Sri Lanka’s current economic crisis is thus a wake-up call for all nations in South Asia. Two countries in particular—Bangladesh and Pakistan—have similar trends of “familycratic” democracy while India is still grappling with the after-effects of “familycracy” politics.
Bangladesh, a country of 165 million people and fertile land with a long coast along the Bay of Bengal, has much potential to become a prosperous nation. However, a decades-long power struggle between two dynastic families—the Sheikhs and the Zias—has stymied Bangladesh in reaching the status of a middle-income country. Like the Rajapaksas in Sri Lanka, the Sheikh and Zia families have made Bangladesh’s two leading political parties, the Bangladesh Awani League and the Bangladesh Nationalist Party, their personal family property. These two families agree only that state power should remain in their hands, leading to their failure to ensure free and fair elections. This decades-long political impasse has resulted in the stagnation of development and the destruction of the meritocracy, in essence hindering Bangladesh’s nation-building process.
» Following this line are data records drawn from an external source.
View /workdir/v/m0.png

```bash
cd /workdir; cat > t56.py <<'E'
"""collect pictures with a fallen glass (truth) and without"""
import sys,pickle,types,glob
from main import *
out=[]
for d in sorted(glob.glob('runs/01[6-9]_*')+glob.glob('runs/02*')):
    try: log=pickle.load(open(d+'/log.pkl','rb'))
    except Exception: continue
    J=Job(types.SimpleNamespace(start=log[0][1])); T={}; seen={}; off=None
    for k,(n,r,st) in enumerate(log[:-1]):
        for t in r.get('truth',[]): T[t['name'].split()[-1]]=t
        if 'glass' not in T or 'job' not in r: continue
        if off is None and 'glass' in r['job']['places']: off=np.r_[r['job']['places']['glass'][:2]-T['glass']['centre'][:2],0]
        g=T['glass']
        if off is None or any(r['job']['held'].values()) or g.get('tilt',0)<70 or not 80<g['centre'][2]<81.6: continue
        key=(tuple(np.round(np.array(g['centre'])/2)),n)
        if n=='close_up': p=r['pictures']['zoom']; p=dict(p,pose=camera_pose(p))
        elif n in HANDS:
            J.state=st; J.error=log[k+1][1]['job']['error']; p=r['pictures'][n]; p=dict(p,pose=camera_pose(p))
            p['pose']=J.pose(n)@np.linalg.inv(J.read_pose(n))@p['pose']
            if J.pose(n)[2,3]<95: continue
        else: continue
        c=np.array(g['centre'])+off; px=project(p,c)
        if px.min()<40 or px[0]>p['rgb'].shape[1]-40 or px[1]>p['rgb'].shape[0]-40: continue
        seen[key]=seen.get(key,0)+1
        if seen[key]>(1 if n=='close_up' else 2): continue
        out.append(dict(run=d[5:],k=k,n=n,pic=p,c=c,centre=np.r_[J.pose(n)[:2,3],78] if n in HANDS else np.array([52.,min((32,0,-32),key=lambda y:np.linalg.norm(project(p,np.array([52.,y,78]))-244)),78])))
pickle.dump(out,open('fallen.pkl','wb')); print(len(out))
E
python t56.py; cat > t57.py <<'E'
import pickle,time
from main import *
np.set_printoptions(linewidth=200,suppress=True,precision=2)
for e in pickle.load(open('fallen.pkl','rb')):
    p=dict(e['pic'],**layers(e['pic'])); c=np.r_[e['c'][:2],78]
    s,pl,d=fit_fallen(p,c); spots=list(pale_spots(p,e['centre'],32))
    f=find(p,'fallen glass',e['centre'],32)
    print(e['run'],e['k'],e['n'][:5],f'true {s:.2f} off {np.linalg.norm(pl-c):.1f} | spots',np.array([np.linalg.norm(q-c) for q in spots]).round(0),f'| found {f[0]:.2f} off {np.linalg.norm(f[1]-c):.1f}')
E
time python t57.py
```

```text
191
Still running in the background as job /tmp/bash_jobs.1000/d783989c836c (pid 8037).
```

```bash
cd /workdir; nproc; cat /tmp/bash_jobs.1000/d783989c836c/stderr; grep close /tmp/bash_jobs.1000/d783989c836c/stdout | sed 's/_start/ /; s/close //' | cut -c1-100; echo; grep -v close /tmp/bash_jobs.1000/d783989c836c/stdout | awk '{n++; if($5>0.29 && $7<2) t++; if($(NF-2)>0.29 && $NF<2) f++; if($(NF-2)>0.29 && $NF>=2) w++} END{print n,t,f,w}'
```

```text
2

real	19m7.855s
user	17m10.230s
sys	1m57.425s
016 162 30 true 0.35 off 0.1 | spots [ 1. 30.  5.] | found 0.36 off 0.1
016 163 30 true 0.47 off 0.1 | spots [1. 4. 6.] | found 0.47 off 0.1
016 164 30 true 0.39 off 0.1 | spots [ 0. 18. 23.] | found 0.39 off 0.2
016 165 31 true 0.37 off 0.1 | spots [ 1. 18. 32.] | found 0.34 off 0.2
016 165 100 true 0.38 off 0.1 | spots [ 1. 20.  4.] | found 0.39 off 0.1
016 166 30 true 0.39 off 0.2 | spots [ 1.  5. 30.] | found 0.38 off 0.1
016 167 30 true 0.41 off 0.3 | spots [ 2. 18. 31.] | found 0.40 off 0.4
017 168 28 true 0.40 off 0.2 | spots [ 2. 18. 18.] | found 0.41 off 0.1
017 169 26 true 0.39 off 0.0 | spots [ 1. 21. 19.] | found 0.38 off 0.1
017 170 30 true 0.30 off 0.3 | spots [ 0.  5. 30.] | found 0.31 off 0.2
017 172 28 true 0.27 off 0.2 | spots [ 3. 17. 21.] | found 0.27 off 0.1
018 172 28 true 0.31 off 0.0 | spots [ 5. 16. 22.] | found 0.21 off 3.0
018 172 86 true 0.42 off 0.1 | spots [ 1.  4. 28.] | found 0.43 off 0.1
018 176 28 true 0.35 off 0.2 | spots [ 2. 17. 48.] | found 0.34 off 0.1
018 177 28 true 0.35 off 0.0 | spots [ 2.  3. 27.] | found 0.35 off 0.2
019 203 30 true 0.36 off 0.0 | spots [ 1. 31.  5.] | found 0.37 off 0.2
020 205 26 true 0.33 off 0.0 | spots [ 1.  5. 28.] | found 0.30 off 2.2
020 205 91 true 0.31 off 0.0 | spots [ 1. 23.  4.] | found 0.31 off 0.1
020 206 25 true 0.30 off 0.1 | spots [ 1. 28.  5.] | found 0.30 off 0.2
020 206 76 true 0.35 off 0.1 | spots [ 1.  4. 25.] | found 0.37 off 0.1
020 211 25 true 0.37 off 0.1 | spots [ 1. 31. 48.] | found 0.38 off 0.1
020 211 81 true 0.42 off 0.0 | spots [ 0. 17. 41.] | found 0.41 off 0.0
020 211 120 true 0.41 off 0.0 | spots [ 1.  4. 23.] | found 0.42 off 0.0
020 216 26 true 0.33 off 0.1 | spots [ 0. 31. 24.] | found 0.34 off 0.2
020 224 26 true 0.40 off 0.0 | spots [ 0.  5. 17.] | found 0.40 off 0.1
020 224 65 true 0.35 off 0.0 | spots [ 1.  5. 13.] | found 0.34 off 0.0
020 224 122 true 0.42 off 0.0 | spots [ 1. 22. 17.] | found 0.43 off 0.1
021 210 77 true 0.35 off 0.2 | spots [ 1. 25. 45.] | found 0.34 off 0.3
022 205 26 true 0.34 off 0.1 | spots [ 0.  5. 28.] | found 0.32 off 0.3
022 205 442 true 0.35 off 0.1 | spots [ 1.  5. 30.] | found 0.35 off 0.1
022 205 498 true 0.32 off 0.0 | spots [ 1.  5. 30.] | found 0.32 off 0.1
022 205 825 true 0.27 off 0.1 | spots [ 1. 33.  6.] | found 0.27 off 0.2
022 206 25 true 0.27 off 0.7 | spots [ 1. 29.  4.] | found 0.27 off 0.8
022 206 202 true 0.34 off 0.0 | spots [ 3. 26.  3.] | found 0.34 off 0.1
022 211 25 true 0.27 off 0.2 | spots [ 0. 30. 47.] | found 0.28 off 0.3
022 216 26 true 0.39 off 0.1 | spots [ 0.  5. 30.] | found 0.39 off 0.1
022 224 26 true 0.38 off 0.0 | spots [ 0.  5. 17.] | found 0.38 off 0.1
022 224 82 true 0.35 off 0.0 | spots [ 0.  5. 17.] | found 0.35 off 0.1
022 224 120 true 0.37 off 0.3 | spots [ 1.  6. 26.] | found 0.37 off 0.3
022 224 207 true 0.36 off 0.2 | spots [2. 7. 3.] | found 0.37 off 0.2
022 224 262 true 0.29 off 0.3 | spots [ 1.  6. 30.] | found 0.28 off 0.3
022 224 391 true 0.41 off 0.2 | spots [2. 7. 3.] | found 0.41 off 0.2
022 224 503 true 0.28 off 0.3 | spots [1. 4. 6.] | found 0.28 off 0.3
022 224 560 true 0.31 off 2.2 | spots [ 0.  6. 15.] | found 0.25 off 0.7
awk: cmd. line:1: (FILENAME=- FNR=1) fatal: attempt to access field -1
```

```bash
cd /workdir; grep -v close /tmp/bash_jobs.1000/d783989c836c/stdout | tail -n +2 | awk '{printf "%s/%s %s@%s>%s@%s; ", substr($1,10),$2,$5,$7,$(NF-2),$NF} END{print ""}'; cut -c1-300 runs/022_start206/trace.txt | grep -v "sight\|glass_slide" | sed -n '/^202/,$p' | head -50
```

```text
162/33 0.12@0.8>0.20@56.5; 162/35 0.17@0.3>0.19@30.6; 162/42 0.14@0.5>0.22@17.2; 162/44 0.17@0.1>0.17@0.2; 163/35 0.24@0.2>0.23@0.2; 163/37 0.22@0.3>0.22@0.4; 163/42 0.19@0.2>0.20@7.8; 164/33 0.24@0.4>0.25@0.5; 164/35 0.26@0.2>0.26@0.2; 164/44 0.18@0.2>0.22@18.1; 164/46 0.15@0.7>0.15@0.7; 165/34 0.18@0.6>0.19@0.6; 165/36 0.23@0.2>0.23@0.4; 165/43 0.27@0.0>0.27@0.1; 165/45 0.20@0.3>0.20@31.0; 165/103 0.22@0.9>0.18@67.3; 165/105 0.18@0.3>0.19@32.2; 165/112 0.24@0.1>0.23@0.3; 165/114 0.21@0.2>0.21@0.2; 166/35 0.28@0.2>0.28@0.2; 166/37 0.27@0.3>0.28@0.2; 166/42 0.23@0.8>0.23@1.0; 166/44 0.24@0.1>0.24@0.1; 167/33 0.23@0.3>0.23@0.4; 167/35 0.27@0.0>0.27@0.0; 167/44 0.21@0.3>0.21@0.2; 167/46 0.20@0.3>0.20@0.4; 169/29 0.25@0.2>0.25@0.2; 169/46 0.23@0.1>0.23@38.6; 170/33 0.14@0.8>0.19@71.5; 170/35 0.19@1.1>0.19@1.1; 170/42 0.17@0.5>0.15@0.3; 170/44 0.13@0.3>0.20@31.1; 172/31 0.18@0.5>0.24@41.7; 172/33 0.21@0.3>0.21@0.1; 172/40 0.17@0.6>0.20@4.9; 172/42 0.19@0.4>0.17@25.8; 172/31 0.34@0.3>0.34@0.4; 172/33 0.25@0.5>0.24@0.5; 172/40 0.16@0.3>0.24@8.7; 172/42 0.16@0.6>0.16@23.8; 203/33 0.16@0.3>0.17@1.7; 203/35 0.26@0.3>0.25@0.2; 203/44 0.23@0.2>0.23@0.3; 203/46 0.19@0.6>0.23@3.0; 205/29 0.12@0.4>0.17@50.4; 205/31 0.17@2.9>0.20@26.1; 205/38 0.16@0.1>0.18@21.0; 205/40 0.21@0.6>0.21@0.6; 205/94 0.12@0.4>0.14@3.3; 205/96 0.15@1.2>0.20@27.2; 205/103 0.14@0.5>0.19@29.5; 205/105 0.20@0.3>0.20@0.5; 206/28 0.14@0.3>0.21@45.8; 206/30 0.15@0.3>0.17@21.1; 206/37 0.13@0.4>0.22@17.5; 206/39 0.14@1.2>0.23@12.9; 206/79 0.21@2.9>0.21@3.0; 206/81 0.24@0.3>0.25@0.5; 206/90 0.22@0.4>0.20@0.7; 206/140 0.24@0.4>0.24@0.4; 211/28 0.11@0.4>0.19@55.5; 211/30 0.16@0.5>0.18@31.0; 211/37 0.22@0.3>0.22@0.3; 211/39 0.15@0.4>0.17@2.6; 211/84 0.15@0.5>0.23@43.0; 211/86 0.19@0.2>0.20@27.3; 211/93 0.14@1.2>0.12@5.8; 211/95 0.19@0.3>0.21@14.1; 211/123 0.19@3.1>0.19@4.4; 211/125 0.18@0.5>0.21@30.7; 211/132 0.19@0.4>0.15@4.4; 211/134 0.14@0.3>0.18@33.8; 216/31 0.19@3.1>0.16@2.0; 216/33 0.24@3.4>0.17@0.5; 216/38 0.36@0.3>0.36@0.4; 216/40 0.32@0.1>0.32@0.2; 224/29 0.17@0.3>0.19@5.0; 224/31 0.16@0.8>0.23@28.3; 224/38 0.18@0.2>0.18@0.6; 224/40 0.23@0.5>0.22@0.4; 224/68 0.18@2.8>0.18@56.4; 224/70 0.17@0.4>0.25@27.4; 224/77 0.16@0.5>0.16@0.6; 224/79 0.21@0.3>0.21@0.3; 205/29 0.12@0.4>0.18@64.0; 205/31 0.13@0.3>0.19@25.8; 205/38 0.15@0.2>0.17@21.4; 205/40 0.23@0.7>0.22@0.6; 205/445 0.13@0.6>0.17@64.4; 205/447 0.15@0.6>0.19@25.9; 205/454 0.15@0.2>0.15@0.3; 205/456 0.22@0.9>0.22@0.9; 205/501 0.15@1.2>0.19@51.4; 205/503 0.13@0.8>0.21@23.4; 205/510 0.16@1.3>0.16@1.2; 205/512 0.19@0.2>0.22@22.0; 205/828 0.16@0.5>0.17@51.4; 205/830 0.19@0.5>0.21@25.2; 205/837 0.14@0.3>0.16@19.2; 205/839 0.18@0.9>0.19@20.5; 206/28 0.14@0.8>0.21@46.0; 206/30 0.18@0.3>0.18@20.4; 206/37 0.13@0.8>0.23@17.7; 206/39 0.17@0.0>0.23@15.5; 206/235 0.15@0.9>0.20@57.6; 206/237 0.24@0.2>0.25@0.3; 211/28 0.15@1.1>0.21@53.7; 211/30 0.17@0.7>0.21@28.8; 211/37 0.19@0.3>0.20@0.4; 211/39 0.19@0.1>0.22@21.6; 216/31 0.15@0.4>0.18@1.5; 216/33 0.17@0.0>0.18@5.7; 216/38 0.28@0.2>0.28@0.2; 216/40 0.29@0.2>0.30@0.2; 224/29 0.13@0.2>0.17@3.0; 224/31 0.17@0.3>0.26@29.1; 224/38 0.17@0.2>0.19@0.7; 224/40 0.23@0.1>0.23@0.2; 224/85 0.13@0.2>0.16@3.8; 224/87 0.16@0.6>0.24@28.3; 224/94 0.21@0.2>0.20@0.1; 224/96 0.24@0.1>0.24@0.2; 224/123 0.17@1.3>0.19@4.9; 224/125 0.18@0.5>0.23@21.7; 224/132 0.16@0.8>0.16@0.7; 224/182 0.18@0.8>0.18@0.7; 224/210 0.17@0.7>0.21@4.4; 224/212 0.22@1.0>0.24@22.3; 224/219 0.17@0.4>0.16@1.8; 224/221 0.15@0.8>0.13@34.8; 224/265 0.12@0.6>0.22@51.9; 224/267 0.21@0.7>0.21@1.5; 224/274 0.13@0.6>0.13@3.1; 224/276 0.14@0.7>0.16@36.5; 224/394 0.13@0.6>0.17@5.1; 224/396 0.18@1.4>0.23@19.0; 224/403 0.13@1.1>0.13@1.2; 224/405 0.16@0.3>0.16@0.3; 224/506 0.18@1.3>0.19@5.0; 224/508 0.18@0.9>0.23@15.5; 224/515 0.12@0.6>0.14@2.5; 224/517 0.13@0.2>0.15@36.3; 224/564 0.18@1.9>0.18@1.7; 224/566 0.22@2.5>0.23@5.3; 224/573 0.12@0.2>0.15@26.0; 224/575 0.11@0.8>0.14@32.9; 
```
The situation in Pakistan is even more dire. Pakistan has followed the same trend of family dynastic rule relying on excessive loans. Three families—the Bhuttos, the Sharifs, and the Zandaris—have together ruled throughout most of Pakistan’s history. Like the Rajapaksas, they forge ties with Pakistan’s armed forces rather than its citizens and seek external loans for use on visible, physical development rather than human capital or nation-building. In addition, the military’s control over civil politics has turned the country into rule by vested quarters, including political elites, dynastic families, and the military. Pakistan has already experienced a severe economic crisis, and the ousting of Imran Khan, the only prime minister of non-dynastic family origin, has opened the door for another family dynasty to take power.
India, on the other hand, has barely escaped the “familycracy” trap. Before the Bharatiya Janata Party’s (BJP) Prime Minister Narendra Modi took power, the leading Congress Party was under the decades-long control of the Nehru-Gandhi family. In fact, a crucial element of Modi’s popularity is that he rose to the highest office in the country without family connections. However, the Gandhi dynasty’s grip on the Congress Party continues to have effects—the heir apparent today is Jawaharlal Nehru’s unpopular great grandson Rahul Gandhi whose dominance in the party has obstructed the rise of a viable Indian opposition figure who could stand as an alternative to Modi’s brand of Hindu nationalism.
In sum, “familycracy” is a common pattern across South Asia, and the Sri Lankan people are paying its high price. Now is the moment for other South Asian nations to learn from the Sri Lankan crisis and reverse their course or face a similar catastrophe.